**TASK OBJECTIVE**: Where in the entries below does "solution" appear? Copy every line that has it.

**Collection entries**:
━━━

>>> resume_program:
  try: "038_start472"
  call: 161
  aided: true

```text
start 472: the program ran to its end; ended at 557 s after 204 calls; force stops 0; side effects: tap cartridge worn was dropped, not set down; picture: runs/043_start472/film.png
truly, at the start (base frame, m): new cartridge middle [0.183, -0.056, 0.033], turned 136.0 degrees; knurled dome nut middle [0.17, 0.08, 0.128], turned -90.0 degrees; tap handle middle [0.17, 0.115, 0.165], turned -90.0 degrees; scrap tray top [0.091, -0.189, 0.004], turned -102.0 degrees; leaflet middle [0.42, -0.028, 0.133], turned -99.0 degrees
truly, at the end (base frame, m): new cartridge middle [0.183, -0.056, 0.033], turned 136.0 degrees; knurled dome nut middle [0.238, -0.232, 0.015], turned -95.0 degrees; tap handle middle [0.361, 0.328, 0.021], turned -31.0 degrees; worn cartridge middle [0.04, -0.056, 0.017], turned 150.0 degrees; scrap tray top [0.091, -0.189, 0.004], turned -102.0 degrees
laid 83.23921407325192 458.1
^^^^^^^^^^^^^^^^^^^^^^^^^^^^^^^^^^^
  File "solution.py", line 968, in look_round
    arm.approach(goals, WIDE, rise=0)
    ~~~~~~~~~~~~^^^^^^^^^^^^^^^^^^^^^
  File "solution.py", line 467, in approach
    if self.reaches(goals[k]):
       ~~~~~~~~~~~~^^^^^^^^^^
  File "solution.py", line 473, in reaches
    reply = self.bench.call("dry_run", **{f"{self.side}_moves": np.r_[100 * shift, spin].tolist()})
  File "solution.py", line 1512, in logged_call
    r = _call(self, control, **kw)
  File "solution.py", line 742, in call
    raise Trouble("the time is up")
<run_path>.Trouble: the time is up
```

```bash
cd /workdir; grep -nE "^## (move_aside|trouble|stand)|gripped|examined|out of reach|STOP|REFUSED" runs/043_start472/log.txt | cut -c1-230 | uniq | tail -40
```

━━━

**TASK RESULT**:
  File "solution.py", line 968, in look_round
  File "solution.py", line 467, in approach
  File "solution.py", line 473, in reaches
  File "solution.py", line 1512, in logged_call
  File "solution.py", line 742, in call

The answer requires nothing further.